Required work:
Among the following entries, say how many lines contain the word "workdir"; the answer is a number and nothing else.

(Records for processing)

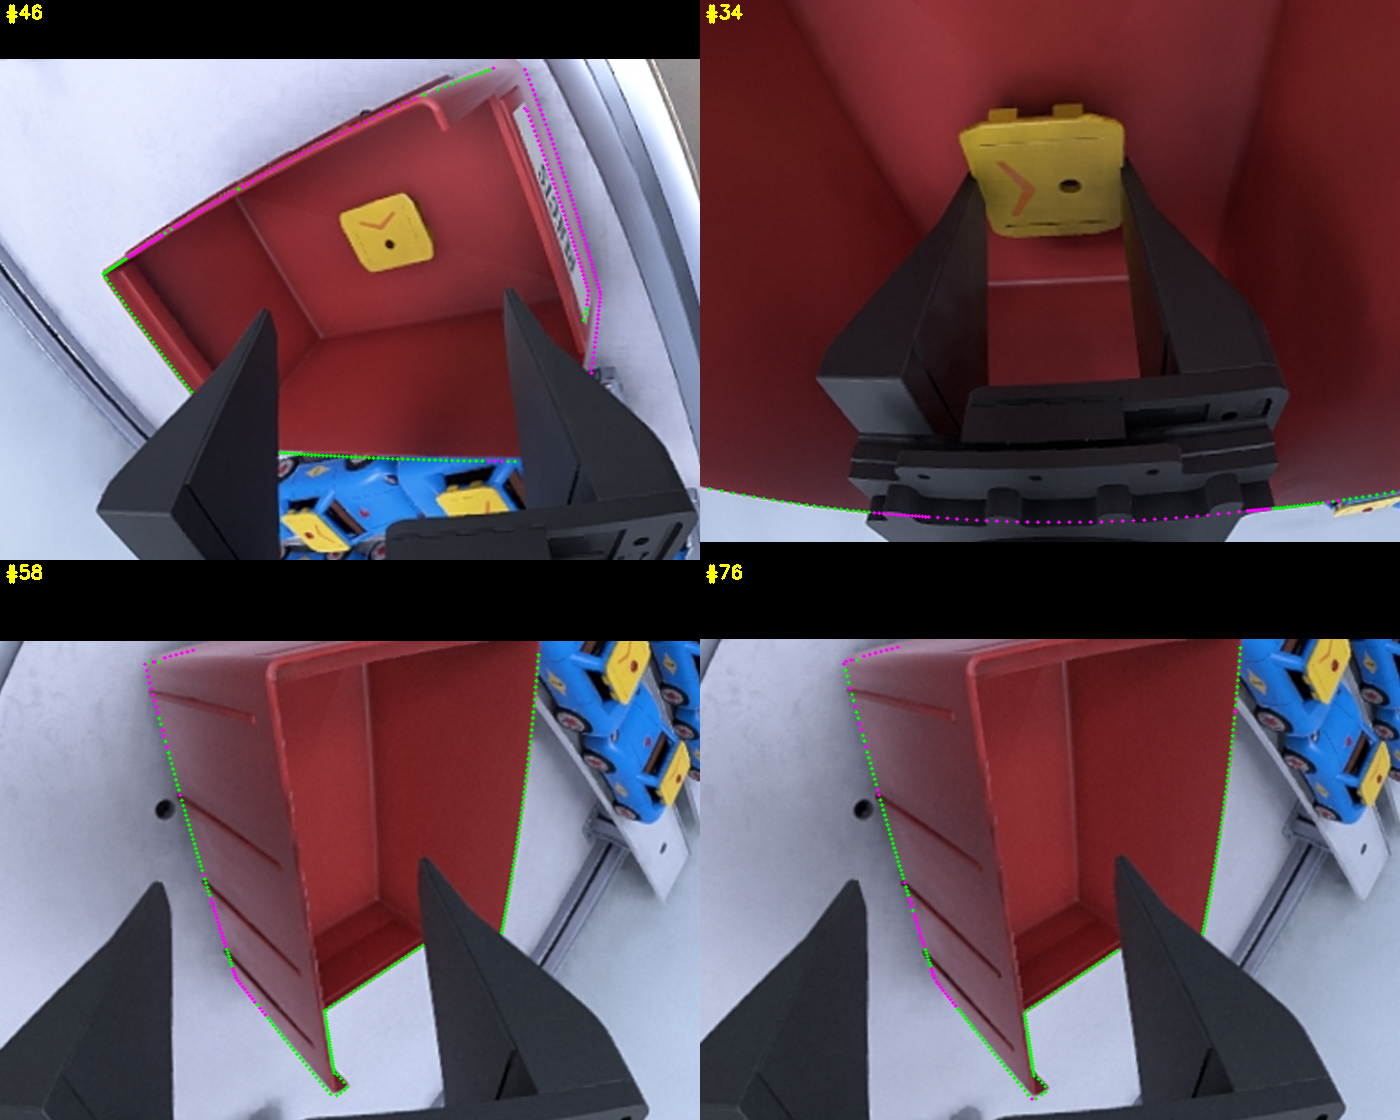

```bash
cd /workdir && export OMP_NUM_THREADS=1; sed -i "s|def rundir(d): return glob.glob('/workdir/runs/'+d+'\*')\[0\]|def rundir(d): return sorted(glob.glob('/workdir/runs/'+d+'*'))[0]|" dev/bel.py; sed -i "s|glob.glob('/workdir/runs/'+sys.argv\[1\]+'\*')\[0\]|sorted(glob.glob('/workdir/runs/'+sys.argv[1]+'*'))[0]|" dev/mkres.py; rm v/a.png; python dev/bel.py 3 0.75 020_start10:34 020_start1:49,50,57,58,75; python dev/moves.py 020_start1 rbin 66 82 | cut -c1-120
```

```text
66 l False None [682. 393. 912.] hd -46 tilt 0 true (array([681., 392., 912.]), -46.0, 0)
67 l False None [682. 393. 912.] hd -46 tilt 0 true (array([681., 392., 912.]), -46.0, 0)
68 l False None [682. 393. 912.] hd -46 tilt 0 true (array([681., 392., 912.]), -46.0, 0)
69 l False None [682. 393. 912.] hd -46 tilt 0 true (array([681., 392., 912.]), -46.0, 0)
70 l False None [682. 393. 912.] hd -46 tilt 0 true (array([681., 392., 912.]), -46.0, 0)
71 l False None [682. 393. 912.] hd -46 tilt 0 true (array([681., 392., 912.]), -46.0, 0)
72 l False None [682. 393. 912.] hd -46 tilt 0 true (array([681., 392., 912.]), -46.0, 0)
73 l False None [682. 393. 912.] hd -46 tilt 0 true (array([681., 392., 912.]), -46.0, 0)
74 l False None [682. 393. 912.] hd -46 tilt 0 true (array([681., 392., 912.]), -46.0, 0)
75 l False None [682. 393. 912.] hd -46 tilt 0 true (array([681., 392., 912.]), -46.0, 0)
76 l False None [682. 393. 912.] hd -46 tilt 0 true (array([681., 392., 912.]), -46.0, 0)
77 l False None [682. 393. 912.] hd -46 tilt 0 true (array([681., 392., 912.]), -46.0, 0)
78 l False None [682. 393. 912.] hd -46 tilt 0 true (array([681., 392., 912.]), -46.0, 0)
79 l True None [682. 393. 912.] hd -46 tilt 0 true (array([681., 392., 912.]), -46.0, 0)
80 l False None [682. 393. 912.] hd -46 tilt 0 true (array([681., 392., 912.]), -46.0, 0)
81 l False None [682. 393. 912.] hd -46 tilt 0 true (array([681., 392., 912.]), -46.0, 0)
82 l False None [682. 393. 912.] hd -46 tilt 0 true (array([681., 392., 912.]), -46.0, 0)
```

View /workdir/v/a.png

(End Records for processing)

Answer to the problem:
2